Thanksgiving dinner is a wonderful way to bring family and friends together. Even prepping & cooking the bird and other fixings with others can be a joyous, social experience. So let’s keep it that way by following some helpful tips to ensure you and your guests stay healthy and happy!
How to Safely Thaw a Turkey
- Thaw turkeys in the refrigerator, in a sink of cold water that is changed every 30 minutes, or in the microwave.
- A frozen turkey is safe indefinitely, but a thawing turkey must defrost at a safe temperature. When the turkey is left out at room temperature for more than two hours, its temperature can creep into the danger zone between 40°F and 140°F, where bacteria can grow rapidly.

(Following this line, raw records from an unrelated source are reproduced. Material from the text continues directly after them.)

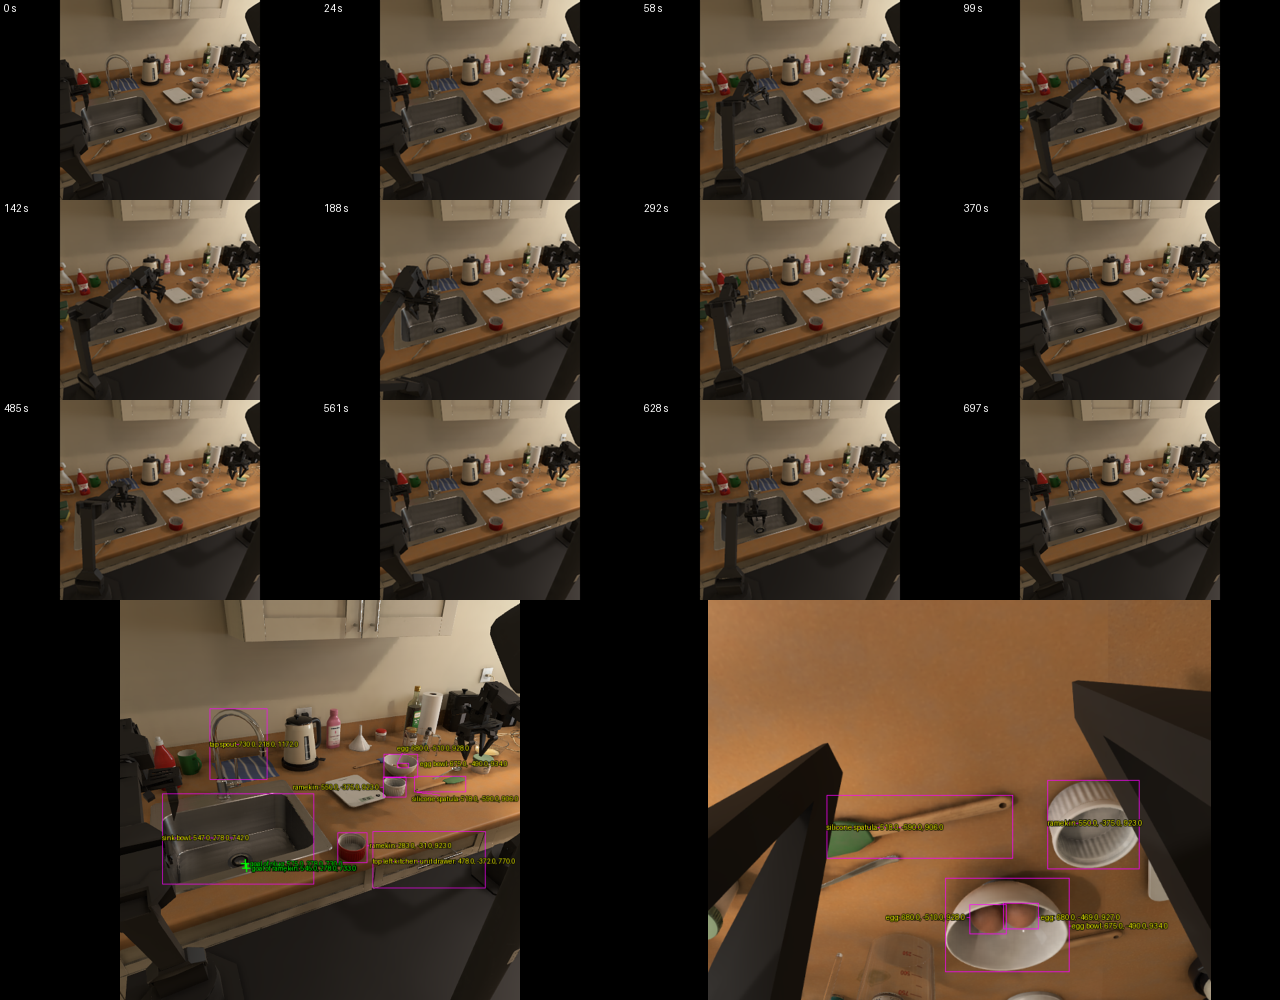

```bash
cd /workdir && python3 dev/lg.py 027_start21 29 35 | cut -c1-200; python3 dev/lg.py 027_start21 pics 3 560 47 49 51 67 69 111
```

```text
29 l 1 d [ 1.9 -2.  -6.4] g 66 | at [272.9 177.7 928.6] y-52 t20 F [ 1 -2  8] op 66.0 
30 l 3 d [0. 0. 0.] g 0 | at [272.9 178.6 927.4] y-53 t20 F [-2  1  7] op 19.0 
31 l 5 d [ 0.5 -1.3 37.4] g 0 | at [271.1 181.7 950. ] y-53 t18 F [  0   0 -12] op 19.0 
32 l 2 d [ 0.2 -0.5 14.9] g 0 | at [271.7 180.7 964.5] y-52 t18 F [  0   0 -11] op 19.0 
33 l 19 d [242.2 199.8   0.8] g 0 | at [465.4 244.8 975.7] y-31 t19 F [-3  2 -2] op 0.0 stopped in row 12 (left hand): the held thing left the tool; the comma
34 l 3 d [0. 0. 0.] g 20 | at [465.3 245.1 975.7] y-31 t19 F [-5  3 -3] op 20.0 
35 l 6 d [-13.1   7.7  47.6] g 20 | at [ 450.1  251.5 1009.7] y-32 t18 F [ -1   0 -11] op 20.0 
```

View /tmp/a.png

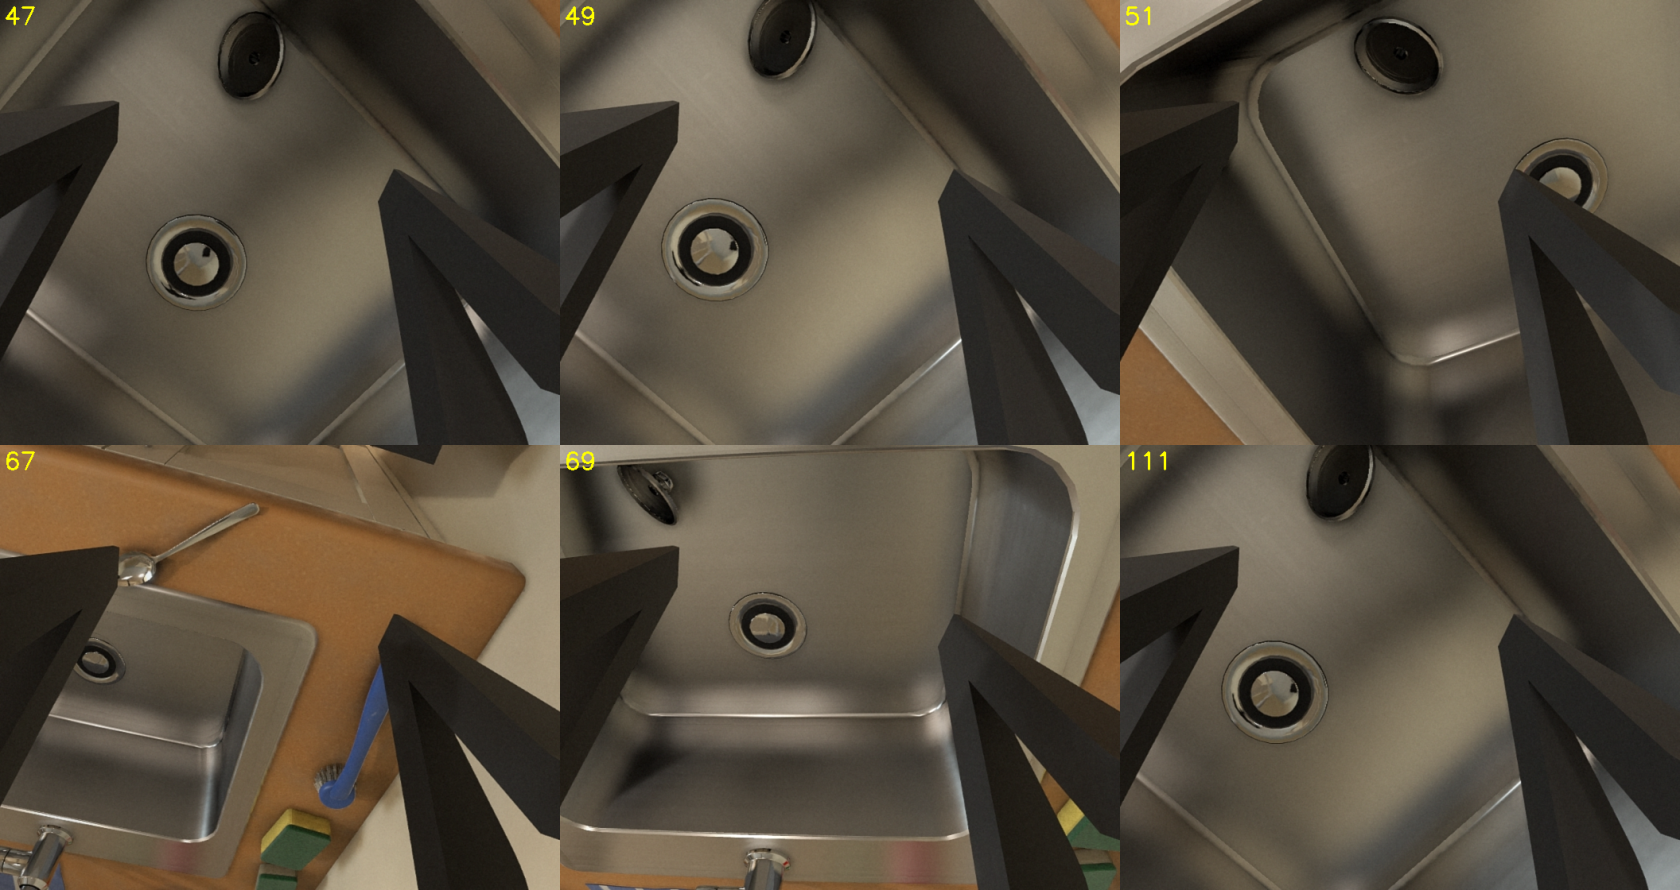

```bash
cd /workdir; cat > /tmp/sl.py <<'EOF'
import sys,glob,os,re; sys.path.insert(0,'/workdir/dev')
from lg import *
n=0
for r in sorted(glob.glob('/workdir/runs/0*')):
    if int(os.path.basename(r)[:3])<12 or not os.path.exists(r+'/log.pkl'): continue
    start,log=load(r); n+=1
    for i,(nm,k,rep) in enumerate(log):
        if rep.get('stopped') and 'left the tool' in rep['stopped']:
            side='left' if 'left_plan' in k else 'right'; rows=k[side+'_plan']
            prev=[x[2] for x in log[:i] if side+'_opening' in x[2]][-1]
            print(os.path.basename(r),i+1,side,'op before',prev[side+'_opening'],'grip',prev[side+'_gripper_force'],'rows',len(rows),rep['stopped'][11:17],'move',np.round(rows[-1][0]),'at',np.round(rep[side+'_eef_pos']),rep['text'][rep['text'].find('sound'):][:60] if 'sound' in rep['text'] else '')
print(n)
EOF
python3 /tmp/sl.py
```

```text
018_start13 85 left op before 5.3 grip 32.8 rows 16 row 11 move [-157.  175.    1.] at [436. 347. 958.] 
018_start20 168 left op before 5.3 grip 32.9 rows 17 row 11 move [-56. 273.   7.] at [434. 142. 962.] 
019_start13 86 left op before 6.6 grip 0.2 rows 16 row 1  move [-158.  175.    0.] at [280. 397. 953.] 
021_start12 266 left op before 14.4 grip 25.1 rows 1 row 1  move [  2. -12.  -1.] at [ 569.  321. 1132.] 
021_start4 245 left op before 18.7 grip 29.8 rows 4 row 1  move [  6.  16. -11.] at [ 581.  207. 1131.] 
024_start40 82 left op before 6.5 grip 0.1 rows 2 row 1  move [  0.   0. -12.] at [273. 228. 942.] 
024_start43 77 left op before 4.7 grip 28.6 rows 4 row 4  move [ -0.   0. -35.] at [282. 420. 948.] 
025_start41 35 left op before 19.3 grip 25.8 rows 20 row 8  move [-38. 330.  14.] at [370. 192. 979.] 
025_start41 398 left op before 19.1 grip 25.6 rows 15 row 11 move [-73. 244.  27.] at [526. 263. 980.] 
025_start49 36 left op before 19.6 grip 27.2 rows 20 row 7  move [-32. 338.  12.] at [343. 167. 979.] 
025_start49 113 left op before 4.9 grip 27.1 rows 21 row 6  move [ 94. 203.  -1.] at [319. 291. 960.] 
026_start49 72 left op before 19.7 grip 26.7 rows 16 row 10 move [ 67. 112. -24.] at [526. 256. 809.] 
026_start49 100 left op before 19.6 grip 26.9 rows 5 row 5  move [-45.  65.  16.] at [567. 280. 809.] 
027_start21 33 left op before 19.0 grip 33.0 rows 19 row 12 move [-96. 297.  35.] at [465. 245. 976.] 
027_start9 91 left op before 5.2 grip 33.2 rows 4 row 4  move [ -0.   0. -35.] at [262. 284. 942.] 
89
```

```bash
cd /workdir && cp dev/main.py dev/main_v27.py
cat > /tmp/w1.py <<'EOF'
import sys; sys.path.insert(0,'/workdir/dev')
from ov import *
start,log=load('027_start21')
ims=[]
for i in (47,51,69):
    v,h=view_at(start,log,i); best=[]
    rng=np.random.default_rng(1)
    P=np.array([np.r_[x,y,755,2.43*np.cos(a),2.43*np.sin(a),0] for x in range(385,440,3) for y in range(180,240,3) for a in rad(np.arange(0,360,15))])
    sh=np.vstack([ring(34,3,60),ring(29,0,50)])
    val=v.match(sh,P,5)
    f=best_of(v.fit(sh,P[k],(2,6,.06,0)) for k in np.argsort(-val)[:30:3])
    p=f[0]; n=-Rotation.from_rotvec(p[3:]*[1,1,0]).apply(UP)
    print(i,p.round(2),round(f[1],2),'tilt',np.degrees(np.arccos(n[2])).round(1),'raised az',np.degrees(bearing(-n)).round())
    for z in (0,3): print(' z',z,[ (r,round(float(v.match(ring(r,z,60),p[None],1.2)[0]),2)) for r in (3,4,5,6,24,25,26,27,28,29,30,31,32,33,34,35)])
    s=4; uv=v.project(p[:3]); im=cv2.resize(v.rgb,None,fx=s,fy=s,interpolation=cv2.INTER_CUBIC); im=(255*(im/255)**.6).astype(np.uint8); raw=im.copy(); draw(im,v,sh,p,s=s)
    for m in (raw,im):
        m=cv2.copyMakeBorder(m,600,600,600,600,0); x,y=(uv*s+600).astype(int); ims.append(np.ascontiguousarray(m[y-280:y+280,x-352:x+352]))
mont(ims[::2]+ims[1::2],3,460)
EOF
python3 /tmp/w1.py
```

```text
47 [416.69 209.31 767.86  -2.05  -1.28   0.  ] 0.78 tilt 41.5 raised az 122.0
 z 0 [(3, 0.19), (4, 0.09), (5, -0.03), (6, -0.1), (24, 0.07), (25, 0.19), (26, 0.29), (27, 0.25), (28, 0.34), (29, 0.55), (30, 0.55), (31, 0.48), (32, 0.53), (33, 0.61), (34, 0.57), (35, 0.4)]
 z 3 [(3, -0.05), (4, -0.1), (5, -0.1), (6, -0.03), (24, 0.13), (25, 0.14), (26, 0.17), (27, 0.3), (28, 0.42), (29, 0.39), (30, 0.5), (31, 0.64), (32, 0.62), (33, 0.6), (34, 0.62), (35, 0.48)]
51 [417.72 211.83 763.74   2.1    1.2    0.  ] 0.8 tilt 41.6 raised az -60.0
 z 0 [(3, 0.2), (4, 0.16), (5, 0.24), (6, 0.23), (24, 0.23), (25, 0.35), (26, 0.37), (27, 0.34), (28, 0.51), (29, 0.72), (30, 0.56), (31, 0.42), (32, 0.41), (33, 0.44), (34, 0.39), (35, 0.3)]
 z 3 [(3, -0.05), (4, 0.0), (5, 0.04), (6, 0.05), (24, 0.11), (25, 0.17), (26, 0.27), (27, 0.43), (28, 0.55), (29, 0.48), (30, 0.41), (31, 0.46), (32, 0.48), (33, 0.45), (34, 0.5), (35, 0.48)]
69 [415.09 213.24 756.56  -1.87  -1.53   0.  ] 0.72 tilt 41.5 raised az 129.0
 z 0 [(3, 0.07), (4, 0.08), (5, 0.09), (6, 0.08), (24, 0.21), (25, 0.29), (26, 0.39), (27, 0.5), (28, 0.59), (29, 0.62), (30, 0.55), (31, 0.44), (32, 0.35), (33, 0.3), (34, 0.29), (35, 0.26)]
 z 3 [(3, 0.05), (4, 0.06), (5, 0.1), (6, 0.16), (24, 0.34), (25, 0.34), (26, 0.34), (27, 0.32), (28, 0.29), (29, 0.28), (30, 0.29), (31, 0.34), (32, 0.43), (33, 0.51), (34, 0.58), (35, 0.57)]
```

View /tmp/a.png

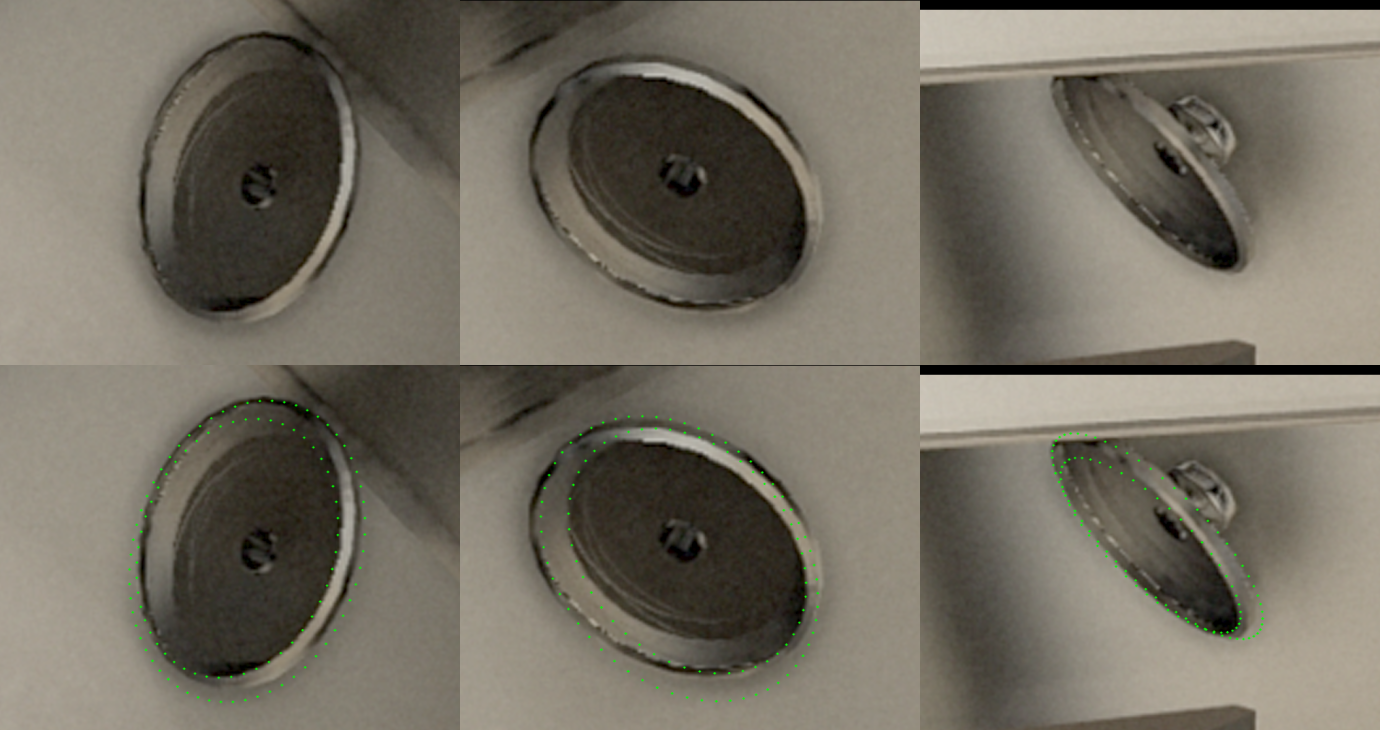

How to Safely Handle a Turkey
Bacteria from raw poultry can contaminate anything that it touches. Thoroughly wash your hands, utensils, and work surfaces to prevent the spread of bacteria to your food and family.
How to Safely Cook a Turkey
- Set the oven temperature to at least 325°. Place the completely thawed turkey with the breast side up in a roasting pan that is 2 to 2-1/2 inches deep. Cooking times will vary depending on the weight of the bird.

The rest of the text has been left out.